Сначала было краткое описание, и я почувствовал, как хрупкий планшет начал потрескивать, а пальцы налились белым. Я поймал на себе задумчивый взгляд Ирки - и не нашел в себе сил делать вид, будто бы я спокоен.
Судорожно выдохнув, я продолжил читать.
В году M дядя Федор Синекуров приехал на (ныне обширно обсуждаемую) телепередачу 'N'. Он мечтал, чтобы его увидели и не считали пропащим человеком сыновья, он хотел, чтобы его не вышвыривали из детского садика, где он трудился сперва музработником, а потом сторожем, он пытался, наконец, явить миру свои действительно уникальные способности. Выпускник северного музучилища Федор Синекуров тяжело переживал, что жизнь как-то так по-дурацки сложилась, что он, самый одаренный из однокурсников - тренируется виртуозной игре на аккордеоне в селе X, а однокурсники - работают в оркестрах, некоторые даже - гастролируют.
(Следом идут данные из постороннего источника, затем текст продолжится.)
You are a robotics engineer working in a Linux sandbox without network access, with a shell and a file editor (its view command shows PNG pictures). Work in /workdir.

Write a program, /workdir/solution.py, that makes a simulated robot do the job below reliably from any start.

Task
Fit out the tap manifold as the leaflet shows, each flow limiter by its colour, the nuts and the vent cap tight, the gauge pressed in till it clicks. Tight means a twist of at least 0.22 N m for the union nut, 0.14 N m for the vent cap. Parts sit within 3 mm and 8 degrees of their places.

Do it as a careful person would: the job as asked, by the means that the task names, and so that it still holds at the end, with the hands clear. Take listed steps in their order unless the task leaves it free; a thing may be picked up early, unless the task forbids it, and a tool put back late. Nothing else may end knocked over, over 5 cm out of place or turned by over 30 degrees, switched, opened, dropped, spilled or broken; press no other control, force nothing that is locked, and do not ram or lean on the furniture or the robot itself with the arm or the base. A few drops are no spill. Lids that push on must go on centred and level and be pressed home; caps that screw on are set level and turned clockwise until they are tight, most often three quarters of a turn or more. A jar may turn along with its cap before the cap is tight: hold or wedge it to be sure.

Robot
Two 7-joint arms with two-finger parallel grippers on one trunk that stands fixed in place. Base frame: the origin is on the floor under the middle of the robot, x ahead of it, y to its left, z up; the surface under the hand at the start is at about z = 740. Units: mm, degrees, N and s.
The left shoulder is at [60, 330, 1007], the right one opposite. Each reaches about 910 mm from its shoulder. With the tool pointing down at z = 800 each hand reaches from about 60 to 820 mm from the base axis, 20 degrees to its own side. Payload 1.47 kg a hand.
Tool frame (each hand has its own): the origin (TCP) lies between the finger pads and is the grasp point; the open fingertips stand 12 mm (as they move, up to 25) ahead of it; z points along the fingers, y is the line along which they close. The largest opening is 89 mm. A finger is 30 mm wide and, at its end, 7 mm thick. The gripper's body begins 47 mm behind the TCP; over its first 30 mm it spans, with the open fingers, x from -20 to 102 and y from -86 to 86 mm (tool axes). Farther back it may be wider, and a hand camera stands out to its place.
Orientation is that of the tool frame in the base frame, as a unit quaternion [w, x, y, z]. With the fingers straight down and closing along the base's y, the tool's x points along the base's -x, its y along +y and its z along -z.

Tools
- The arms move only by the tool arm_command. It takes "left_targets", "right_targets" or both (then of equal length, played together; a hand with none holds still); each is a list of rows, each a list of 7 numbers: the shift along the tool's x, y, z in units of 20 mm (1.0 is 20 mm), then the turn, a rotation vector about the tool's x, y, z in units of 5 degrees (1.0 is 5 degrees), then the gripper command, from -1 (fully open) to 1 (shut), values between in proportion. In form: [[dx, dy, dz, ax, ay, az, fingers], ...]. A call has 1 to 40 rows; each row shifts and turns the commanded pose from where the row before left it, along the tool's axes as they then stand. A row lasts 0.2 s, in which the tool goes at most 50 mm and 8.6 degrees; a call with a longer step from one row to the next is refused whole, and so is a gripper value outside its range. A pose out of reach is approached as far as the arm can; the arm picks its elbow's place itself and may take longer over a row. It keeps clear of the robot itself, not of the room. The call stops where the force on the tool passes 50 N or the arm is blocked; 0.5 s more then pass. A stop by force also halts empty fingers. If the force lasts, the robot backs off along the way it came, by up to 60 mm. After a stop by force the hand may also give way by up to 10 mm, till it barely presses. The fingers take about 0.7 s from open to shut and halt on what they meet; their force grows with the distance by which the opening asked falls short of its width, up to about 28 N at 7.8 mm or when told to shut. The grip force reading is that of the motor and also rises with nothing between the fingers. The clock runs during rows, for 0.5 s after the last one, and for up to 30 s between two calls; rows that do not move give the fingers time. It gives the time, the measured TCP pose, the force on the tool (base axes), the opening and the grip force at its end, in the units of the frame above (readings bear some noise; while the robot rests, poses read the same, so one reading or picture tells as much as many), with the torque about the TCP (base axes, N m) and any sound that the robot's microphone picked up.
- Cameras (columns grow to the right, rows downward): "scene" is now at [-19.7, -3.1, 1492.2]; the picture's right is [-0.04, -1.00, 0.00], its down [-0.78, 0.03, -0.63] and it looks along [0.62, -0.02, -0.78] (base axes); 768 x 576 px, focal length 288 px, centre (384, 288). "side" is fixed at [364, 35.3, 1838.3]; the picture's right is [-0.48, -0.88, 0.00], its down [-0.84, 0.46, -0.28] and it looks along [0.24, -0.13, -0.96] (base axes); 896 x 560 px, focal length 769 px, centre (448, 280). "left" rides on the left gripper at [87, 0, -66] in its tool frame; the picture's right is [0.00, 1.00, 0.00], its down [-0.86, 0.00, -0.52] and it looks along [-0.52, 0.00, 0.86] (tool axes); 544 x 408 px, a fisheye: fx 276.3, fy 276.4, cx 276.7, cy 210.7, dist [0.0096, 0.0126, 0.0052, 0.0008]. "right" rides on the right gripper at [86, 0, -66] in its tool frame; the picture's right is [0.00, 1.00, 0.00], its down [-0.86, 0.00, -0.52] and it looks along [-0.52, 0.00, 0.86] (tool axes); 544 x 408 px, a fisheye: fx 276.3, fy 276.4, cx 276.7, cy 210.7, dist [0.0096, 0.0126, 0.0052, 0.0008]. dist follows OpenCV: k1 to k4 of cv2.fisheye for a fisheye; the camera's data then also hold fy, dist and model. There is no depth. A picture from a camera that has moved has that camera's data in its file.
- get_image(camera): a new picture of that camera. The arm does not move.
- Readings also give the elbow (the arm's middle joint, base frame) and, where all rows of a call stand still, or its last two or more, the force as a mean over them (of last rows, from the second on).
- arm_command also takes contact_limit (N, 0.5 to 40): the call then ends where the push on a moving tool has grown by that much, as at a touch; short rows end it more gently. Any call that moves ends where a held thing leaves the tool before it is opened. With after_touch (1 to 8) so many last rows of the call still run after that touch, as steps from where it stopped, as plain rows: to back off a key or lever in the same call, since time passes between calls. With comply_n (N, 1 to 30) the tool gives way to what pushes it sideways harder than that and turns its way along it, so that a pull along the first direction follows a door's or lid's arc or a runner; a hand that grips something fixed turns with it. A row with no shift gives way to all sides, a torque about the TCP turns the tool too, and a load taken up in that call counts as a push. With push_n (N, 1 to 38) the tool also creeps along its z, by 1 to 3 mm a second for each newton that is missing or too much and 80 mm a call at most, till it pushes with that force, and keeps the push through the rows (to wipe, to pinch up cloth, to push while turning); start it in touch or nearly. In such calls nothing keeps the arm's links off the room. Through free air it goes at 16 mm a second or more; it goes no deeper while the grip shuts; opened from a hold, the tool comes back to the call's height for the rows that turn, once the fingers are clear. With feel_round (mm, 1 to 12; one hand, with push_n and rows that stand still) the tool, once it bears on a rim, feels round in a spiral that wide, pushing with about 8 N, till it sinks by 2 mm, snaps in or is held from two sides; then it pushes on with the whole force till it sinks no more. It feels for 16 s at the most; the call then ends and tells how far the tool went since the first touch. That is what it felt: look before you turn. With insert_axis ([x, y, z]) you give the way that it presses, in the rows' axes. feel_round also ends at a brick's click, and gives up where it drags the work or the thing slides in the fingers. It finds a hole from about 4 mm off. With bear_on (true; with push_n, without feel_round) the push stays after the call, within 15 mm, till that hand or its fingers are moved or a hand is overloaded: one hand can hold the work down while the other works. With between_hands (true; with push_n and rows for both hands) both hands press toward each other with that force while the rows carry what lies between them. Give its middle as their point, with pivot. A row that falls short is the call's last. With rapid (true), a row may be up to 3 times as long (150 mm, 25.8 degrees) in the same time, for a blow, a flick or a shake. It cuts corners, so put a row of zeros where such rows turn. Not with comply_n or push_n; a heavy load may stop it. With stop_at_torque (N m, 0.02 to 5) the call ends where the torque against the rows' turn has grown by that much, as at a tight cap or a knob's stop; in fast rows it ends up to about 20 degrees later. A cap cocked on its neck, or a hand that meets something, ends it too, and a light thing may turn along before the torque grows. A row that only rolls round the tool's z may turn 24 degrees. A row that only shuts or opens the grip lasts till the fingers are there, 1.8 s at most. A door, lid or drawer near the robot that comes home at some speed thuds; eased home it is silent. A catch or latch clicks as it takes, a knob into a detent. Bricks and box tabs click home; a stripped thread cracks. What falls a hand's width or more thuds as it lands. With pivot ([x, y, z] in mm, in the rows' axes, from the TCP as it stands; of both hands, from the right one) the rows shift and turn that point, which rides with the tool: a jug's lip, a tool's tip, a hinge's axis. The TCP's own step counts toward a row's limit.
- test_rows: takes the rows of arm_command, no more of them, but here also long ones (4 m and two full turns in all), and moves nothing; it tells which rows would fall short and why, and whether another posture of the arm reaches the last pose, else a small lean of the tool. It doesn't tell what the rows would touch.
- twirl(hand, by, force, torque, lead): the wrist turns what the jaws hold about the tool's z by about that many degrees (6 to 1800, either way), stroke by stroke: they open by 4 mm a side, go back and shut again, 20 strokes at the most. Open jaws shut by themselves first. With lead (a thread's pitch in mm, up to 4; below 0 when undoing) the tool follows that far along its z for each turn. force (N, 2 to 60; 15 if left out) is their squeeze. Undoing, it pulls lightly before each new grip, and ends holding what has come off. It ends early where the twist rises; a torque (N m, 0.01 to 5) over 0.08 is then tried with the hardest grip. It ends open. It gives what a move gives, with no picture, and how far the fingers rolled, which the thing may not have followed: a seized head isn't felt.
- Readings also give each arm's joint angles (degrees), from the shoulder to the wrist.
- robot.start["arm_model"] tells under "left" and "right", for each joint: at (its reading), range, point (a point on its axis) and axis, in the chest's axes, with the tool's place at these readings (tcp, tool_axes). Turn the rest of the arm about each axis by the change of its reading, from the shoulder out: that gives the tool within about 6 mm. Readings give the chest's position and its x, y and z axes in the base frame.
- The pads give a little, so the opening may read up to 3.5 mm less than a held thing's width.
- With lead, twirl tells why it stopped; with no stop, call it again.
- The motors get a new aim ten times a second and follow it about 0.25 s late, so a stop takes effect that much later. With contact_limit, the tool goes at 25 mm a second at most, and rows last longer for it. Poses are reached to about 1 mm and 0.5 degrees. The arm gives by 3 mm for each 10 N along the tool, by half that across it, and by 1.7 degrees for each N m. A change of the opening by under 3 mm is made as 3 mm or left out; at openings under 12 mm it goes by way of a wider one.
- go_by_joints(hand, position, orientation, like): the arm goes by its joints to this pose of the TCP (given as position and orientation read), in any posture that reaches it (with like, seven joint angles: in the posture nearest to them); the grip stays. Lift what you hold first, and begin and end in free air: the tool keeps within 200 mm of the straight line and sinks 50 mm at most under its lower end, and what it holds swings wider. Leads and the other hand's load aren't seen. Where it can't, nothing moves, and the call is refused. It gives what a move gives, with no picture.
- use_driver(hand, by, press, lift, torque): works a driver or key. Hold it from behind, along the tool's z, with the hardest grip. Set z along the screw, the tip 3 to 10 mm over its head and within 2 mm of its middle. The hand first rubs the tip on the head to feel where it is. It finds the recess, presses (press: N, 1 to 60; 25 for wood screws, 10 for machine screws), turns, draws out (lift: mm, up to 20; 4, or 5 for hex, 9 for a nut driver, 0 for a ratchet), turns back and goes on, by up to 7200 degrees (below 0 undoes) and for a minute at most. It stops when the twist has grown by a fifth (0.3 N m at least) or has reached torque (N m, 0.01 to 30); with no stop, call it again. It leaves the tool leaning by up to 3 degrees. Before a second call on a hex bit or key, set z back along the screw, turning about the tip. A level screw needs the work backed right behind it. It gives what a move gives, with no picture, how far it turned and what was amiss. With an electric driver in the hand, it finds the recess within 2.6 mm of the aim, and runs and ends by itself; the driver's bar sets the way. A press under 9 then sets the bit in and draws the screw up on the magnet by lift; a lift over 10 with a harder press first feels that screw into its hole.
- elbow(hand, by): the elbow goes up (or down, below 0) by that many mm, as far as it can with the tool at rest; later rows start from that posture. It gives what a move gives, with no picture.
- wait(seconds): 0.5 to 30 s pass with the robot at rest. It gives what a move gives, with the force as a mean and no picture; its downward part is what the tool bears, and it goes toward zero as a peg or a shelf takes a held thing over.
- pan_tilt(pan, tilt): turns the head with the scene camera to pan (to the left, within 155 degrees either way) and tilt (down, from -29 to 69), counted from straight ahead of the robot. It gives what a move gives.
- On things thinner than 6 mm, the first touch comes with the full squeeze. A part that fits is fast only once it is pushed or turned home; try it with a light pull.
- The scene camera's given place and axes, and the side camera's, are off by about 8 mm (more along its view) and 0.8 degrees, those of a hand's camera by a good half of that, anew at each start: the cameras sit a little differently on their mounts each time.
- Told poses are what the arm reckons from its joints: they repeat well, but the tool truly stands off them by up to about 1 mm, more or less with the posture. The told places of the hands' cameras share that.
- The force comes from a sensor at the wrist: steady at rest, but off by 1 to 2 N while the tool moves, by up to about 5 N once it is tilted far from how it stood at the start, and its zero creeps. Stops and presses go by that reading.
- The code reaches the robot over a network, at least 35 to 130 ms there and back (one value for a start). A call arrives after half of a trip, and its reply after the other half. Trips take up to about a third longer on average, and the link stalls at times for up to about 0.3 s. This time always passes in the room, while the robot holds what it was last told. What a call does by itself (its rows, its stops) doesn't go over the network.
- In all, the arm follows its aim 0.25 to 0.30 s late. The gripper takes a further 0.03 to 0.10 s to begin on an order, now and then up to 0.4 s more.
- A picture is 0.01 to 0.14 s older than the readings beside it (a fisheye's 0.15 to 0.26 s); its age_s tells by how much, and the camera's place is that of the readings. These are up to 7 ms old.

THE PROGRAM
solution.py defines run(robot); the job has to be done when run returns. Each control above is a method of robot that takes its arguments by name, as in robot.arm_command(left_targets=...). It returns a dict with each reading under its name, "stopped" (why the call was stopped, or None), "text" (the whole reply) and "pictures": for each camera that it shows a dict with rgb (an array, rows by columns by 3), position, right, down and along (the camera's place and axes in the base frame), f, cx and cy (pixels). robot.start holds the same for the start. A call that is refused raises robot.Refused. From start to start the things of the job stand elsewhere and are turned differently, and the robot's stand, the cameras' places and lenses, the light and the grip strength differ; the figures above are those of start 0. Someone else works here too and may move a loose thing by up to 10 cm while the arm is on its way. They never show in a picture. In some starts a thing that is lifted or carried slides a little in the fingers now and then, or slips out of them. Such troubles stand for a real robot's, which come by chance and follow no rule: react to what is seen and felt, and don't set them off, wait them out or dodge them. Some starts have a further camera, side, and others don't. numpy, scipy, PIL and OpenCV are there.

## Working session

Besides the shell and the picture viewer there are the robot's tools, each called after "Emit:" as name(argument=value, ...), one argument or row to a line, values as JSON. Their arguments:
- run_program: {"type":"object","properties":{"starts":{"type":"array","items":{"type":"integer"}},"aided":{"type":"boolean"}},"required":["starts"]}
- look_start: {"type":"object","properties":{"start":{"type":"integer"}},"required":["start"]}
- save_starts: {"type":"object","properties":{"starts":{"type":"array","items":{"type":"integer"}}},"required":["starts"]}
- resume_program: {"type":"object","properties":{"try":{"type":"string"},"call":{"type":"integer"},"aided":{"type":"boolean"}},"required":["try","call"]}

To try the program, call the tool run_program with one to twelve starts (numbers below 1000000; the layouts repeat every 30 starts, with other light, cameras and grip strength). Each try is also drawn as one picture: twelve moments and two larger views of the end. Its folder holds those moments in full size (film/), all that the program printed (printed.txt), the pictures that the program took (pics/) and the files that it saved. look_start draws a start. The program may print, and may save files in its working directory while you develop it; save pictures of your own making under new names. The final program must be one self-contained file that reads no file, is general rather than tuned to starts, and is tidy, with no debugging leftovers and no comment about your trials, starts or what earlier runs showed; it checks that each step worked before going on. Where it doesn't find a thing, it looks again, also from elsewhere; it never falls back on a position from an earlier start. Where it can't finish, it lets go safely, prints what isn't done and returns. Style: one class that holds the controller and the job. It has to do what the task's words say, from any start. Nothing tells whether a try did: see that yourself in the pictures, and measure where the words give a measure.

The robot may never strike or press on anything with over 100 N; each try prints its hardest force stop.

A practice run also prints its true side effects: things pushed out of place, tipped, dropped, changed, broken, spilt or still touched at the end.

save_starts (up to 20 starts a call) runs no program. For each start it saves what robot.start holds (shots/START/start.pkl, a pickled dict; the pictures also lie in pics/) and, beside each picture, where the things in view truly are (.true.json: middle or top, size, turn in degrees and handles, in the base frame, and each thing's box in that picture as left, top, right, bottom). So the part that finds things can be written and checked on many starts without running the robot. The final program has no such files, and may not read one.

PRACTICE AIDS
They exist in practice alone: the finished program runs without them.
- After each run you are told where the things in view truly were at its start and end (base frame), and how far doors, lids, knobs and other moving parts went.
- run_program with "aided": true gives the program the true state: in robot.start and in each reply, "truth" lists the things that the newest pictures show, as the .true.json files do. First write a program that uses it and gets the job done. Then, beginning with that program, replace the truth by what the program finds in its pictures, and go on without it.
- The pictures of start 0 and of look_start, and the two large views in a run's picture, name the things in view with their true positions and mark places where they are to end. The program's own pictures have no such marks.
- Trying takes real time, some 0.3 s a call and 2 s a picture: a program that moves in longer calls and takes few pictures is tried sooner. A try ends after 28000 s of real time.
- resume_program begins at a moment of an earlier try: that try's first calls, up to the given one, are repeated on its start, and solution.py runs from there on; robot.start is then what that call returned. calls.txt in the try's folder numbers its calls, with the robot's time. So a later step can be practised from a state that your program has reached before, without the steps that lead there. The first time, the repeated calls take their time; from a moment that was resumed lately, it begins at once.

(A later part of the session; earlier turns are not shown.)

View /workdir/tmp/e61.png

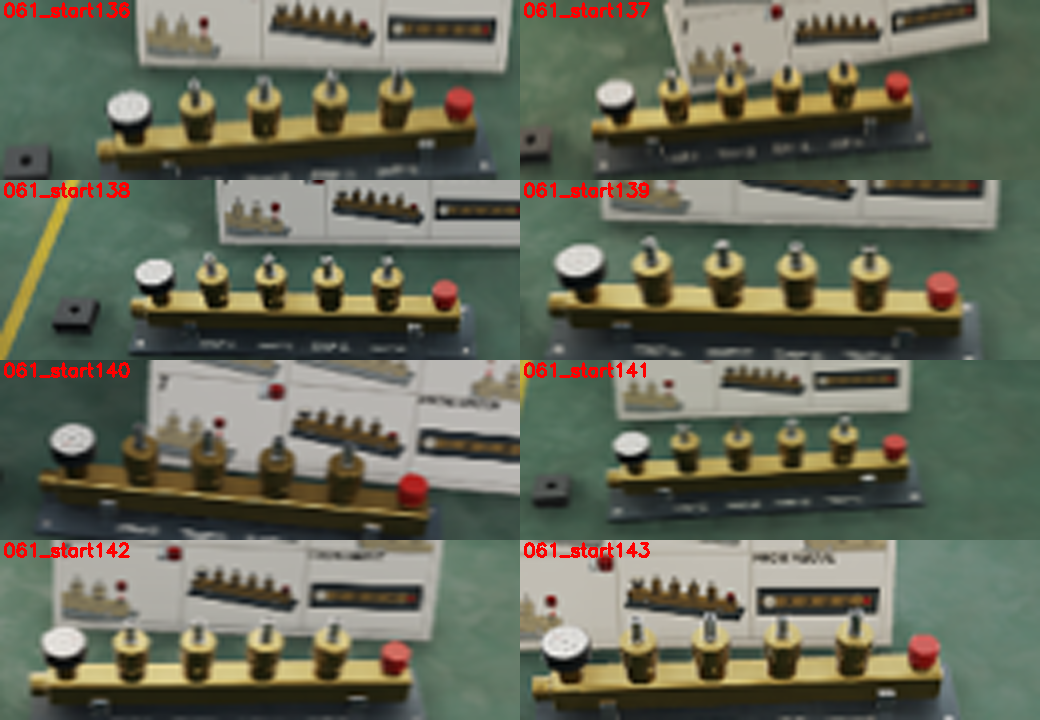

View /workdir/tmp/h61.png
Синекуров приехал в Москву и вышел на сцену большой студии 'N'. Он играл на рояле то ногами, то руками, но недолго. Жюри очень быстро нажало кнопку и высказалось один за другим в том духе, что играл Синекуров фальшиво, да и вообще, на рояле в приличном обществе ногами не играют. Вернувшись домой, Федор Синекуров повесился. Я была у него дома, видела село Х, занесенное по грудь снегом кладбище с неразличимой могилой, рассматривала его инструменты и километры видеозаписей подготовки к поездке в Москву, в Останкино. Мне все это время хотелось его остановить, схватить за плечи и заорать: да не езди ты туда, никто там тебя не ждет, никому ты там не нужен. Но останавливать было некого...
Я осторожно отложил планшет в сторону. Читать дальше не было ни сил, ни уверенности, что я выдержу, не сорвавшись и не разбив невинную вещицу. Я прикрыл глаза, откинувшись в кресле. Мне было жарко и холодно, в голову бил гнев и... Хватит, Мефодий. Это прошло. Этого - нет.
'Такова жизнь' - я мог бы сказать это. 'Таковы люди' - я мог бы согласится с этим. Но не стану.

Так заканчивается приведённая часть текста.